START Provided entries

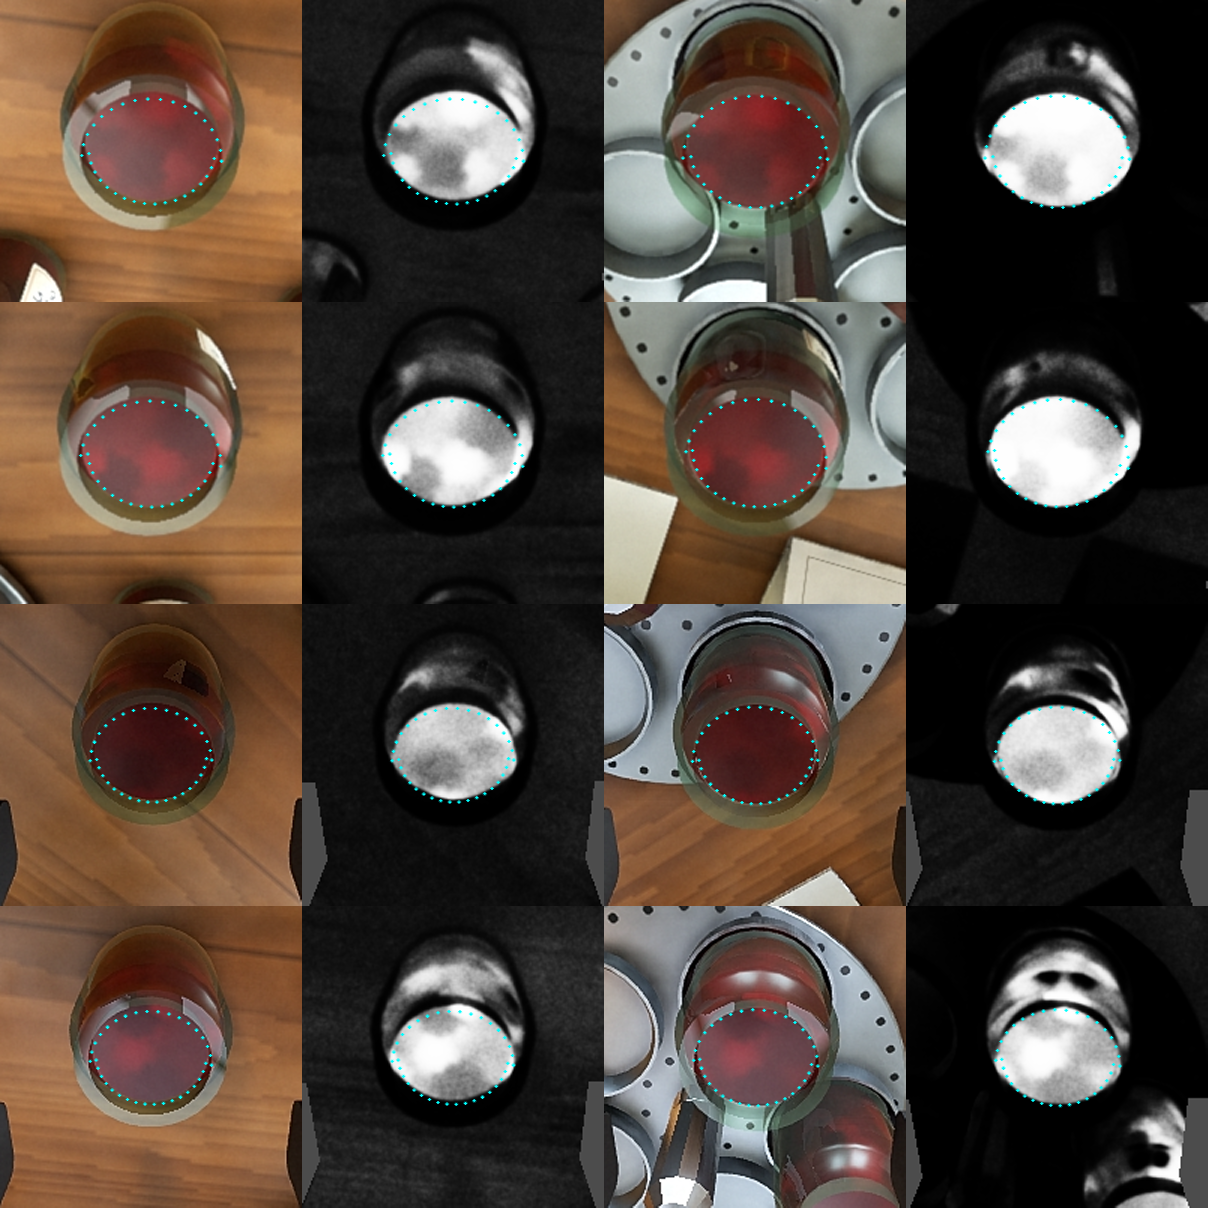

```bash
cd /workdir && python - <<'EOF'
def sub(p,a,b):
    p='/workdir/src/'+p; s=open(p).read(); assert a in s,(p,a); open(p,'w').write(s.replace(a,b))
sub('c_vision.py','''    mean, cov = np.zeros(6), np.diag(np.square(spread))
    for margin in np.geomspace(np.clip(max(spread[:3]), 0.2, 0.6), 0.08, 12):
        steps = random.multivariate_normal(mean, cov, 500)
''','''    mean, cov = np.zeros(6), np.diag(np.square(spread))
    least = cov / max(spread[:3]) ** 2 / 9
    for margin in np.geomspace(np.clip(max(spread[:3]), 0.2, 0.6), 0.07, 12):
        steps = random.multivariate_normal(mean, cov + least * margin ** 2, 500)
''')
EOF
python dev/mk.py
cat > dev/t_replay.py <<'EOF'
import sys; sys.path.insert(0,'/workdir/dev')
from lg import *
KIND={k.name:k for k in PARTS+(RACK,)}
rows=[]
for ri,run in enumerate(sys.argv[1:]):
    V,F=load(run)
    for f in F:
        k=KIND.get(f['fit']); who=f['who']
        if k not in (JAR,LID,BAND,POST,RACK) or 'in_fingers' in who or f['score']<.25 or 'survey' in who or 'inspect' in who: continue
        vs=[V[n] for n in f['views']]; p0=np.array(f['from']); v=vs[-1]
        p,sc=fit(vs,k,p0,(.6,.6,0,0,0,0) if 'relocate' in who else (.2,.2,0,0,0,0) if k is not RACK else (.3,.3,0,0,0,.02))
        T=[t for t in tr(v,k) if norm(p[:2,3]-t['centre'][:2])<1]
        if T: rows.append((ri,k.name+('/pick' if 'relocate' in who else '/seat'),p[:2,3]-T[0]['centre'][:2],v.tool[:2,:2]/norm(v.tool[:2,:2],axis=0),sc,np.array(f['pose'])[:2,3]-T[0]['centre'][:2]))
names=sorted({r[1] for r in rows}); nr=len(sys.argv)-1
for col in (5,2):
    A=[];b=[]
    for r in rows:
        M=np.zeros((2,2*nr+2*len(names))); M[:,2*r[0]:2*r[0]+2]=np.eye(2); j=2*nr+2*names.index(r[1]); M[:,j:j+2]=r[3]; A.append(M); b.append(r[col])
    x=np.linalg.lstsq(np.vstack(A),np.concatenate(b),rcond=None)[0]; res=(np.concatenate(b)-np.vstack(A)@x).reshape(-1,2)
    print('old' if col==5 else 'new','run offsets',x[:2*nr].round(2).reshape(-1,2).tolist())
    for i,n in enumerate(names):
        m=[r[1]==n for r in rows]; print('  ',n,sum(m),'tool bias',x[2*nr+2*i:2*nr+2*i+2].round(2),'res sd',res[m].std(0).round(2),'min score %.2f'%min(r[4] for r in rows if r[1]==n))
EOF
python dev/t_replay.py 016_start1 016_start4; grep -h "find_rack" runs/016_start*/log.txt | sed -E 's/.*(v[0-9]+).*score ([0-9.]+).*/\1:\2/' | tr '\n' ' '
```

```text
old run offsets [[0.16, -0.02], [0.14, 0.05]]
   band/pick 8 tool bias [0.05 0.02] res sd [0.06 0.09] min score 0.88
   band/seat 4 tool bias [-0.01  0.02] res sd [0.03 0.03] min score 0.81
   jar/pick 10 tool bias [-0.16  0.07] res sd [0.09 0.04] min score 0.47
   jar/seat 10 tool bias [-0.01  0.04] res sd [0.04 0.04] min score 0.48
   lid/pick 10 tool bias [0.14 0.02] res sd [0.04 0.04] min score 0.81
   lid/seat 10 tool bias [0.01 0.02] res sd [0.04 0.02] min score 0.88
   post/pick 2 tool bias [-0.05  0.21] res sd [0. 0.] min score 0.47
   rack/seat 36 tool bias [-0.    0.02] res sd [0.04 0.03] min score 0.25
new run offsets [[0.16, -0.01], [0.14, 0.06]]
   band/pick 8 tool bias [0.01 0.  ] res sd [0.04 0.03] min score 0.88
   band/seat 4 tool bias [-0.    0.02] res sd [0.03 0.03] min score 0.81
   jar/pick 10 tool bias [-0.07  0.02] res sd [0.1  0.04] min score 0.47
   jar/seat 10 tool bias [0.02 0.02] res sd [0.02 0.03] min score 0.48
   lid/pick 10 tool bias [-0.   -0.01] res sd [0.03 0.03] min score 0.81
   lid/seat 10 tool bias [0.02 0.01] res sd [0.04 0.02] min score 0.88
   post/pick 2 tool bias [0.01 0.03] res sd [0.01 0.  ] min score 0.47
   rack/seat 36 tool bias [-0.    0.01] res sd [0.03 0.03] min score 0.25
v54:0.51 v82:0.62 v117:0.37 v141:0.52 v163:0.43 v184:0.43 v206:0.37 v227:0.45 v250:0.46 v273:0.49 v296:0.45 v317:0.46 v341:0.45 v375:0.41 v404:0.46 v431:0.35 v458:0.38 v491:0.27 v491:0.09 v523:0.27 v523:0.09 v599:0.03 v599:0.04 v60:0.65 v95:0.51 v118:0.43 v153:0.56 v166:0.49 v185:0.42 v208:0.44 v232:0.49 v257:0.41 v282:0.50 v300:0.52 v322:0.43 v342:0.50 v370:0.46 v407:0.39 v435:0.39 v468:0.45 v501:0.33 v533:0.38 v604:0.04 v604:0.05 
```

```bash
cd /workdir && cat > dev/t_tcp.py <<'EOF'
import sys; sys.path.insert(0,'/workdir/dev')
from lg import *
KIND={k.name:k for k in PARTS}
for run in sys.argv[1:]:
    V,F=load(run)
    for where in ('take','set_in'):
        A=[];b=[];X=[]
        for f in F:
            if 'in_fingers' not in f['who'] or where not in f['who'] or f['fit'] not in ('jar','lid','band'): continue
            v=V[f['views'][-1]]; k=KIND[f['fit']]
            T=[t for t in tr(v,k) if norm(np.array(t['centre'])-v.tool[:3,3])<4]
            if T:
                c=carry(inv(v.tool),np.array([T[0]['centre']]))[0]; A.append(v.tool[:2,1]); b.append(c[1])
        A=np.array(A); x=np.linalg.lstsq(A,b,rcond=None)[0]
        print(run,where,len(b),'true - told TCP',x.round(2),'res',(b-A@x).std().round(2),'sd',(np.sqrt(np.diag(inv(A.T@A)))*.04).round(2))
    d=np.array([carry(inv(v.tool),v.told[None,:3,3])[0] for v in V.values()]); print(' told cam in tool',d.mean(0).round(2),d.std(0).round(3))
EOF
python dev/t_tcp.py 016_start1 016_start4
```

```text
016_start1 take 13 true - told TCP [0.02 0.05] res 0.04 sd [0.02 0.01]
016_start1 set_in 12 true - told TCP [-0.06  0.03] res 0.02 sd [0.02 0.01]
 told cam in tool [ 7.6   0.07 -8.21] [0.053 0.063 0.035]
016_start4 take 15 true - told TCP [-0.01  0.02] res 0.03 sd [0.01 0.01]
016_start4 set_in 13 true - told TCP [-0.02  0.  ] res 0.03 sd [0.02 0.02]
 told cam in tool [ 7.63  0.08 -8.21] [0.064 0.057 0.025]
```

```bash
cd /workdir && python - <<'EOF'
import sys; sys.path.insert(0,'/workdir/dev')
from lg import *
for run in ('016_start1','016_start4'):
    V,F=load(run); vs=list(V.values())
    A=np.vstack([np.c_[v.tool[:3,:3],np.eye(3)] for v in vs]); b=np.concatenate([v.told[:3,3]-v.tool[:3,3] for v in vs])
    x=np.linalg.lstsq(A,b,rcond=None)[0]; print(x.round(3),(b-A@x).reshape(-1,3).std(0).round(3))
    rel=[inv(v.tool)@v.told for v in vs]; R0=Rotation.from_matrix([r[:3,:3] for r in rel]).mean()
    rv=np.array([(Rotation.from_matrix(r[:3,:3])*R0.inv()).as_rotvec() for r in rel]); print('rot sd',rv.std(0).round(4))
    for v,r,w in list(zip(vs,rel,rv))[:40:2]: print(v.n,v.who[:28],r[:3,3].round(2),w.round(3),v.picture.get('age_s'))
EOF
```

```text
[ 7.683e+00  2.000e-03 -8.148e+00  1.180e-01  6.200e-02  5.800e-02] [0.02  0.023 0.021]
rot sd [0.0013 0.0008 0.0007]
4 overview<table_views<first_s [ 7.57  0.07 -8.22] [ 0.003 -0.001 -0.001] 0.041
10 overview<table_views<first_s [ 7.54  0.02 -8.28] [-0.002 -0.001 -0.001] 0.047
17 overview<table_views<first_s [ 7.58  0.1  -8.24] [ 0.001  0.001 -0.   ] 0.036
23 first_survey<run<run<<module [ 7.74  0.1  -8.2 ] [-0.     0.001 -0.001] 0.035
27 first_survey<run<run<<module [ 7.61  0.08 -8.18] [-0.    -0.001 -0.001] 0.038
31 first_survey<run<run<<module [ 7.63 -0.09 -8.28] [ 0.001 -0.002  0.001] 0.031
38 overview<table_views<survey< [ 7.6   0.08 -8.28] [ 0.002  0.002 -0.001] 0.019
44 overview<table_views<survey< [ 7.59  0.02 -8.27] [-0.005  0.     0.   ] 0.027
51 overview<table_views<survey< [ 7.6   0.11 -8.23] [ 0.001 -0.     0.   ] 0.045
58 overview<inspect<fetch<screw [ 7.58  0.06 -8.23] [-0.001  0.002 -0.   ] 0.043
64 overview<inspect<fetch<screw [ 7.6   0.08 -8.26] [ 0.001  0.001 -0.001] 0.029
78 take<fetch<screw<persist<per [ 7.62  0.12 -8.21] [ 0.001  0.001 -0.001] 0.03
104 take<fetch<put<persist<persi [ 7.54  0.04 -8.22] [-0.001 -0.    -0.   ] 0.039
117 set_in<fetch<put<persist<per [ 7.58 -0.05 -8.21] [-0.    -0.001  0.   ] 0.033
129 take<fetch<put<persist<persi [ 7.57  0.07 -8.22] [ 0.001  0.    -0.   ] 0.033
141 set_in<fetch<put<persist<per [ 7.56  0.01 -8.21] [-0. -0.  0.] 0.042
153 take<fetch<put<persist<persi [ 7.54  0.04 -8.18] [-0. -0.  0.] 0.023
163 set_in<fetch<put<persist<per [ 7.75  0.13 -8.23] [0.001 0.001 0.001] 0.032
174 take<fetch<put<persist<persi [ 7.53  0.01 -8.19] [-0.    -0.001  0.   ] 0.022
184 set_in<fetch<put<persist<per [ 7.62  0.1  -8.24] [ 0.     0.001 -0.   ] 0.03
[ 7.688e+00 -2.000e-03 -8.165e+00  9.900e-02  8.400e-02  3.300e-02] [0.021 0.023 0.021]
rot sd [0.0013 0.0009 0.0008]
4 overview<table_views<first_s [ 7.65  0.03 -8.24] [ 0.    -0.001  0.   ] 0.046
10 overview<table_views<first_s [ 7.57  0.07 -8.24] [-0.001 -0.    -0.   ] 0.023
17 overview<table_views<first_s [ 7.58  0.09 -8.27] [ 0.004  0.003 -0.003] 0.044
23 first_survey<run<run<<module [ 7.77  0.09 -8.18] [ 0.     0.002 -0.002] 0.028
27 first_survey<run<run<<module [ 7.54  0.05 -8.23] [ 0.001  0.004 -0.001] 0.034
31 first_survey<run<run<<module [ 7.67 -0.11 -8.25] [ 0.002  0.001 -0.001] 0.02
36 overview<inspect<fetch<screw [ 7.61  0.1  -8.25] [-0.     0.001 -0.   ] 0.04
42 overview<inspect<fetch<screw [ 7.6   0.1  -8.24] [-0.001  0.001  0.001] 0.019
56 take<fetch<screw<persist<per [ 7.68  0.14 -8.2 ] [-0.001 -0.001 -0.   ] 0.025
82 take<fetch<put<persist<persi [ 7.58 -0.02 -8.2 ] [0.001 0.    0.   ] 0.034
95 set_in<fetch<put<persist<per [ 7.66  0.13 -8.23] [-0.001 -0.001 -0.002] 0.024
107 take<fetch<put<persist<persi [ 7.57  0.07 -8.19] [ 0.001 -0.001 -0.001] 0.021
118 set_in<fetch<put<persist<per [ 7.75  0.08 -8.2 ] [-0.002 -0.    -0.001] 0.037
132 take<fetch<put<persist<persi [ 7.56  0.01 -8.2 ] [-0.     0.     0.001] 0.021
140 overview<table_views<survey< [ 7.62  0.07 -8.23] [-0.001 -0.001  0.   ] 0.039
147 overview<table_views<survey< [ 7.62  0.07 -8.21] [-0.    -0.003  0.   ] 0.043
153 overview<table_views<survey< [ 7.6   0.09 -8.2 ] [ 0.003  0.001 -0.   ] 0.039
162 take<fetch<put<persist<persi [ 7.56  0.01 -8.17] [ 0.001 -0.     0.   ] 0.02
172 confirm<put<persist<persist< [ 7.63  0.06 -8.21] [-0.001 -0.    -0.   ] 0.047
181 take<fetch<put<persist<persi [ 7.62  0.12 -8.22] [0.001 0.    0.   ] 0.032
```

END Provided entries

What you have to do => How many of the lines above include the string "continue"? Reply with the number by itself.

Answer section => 2